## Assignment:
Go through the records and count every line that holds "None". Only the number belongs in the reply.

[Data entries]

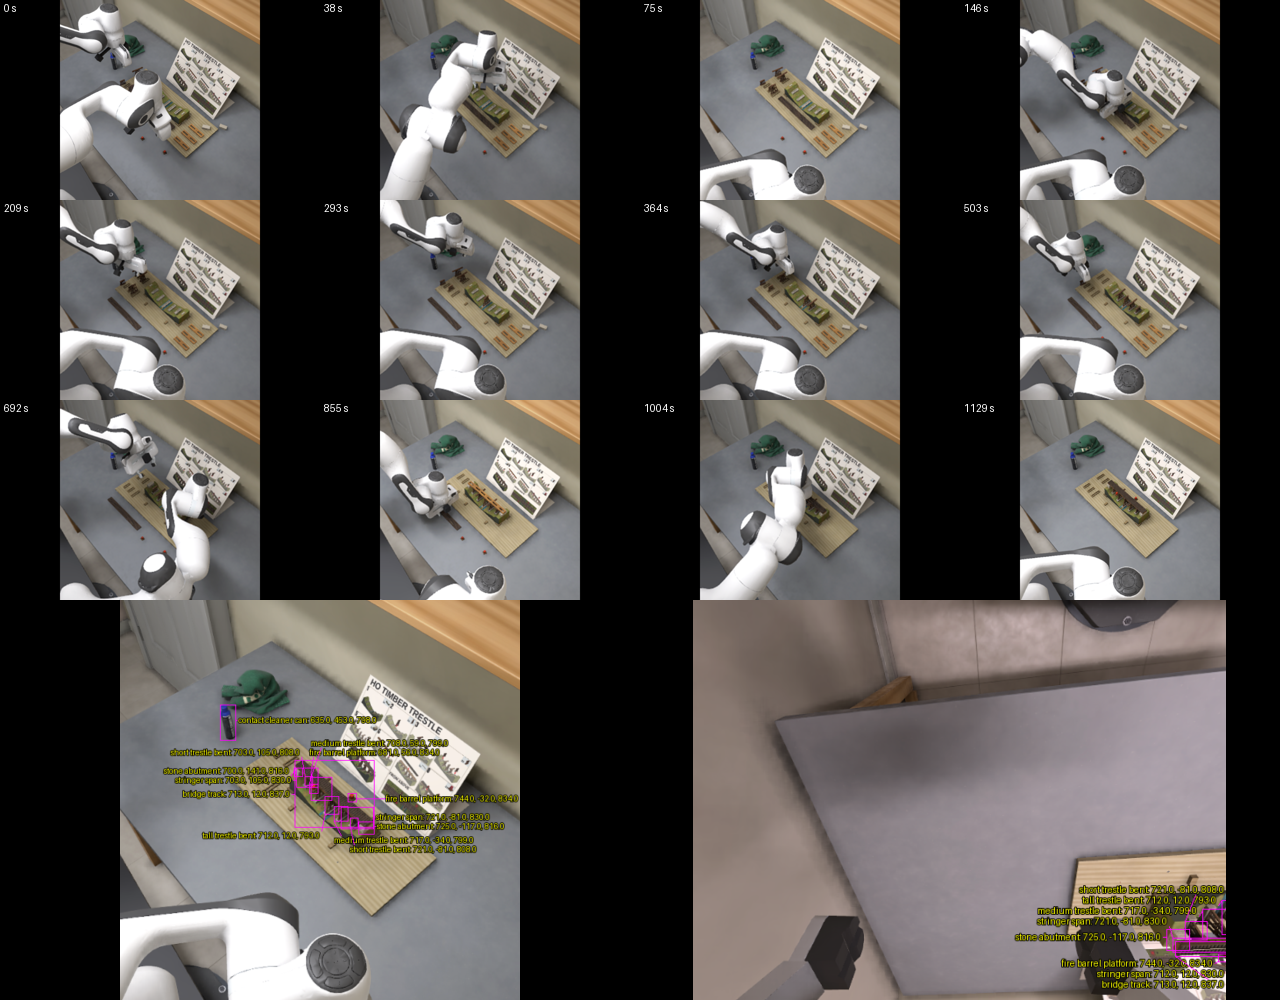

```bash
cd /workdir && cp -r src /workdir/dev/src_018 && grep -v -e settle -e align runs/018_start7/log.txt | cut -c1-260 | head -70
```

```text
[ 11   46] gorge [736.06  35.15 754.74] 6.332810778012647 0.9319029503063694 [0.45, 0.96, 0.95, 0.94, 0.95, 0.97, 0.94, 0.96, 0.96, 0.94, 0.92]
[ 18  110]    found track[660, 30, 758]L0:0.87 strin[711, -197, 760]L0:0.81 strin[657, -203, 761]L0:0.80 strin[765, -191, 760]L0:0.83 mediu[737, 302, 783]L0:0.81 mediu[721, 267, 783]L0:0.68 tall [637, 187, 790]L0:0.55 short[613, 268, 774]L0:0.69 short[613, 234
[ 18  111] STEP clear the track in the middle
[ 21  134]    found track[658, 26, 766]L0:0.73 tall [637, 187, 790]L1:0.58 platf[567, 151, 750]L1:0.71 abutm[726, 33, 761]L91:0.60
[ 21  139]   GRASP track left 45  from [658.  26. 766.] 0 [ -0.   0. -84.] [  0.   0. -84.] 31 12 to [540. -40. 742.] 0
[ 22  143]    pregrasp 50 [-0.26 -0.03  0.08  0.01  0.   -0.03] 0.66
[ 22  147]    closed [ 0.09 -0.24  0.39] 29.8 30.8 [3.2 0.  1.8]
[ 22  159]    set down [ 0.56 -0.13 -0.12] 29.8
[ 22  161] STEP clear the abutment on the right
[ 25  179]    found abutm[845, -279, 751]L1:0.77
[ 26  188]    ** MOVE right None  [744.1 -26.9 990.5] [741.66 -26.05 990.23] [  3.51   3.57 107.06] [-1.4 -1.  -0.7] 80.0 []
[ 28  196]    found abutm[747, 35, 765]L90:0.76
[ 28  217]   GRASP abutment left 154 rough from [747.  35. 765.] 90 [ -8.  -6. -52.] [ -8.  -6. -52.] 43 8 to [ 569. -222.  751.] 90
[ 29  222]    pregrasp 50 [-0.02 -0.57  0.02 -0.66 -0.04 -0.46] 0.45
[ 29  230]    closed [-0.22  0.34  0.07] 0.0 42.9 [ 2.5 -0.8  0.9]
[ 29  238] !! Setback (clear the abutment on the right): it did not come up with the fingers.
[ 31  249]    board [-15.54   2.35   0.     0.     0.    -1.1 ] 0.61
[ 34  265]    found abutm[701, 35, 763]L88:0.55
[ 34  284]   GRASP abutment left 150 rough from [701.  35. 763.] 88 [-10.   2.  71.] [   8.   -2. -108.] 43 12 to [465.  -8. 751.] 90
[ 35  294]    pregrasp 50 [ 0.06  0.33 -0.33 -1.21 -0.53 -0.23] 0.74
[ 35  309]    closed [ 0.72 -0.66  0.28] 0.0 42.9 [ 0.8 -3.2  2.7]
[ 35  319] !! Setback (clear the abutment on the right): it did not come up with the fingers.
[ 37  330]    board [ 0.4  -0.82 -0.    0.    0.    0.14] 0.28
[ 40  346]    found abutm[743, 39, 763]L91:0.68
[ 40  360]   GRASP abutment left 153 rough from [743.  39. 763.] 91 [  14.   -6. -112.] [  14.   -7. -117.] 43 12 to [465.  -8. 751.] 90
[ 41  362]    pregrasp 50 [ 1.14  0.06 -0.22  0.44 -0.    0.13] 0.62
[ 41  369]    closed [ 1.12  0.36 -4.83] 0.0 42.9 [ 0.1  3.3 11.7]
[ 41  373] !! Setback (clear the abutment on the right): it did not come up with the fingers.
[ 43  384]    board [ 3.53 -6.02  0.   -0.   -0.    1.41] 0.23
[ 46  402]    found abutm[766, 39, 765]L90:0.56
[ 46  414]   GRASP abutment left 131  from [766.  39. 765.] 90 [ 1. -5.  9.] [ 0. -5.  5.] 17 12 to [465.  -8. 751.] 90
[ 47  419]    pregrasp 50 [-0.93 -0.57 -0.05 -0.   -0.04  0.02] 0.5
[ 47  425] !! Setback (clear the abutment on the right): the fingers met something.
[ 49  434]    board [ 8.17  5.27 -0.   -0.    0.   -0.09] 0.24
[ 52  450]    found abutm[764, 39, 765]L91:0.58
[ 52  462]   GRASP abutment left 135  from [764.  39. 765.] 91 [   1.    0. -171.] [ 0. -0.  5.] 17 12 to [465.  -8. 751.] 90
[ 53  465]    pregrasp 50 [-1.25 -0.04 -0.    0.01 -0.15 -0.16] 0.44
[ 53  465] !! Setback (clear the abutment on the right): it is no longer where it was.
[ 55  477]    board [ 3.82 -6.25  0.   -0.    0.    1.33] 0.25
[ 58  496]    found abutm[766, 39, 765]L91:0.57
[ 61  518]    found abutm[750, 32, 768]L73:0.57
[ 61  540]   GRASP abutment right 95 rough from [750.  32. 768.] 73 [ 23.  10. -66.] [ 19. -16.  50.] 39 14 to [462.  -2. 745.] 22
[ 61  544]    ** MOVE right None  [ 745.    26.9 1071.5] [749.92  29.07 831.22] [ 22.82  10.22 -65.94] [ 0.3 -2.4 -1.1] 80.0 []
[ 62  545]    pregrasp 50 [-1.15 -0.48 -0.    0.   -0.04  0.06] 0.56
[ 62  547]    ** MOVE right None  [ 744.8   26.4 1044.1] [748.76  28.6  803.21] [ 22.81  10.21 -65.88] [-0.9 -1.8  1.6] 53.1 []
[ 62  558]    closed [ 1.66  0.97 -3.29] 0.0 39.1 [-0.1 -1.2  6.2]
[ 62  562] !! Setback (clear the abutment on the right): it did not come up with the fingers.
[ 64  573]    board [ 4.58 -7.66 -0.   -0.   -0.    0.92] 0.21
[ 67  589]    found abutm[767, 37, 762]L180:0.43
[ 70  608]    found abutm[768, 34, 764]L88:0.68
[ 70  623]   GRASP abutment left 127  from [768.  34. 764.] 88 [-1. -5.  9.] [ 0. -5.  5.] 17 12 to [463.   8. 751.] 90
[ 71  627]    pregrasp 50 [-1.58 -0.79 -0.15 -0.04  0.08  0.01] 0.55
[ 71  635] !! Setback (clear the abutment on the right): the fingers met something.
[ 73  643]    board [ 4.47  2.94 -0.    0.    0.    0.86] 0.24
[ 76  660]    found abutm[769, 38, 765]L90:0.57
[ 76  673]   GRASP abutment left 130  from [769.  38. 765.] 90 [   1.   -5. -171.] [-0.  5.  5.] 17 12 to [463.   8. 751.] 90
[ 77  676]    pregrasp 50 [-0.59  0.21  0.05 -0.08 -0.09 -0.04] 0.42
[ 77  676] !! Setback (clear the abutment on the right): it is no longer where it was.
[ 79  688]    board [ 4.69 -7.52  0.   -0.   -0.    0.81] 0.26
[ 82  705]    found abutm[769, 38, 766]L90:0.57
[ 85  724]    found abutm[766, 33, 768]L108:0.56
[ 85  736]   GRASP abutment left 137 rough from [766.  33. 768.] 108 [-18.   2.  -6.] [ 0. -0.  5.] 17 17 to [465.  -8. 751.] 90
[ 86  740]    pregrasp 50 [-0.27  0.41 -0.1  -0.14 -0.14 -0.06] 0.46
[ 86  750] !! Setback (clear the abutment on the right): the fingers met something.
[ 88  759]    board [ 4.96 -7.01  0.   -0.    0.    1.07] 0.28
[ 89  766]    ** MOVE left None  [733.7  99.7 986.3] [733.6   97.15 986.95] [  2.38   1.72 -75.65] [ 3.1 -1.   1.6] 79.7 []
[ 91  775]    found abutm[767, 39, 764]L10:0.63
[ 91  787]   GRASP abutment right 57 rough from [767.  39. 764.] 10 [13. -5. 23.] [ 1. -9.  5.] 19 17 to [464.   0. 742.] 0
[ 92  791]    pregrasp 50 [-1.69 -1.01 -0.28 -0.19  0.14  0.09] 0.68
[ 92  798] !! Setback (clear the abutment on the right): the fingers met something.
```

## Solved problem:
4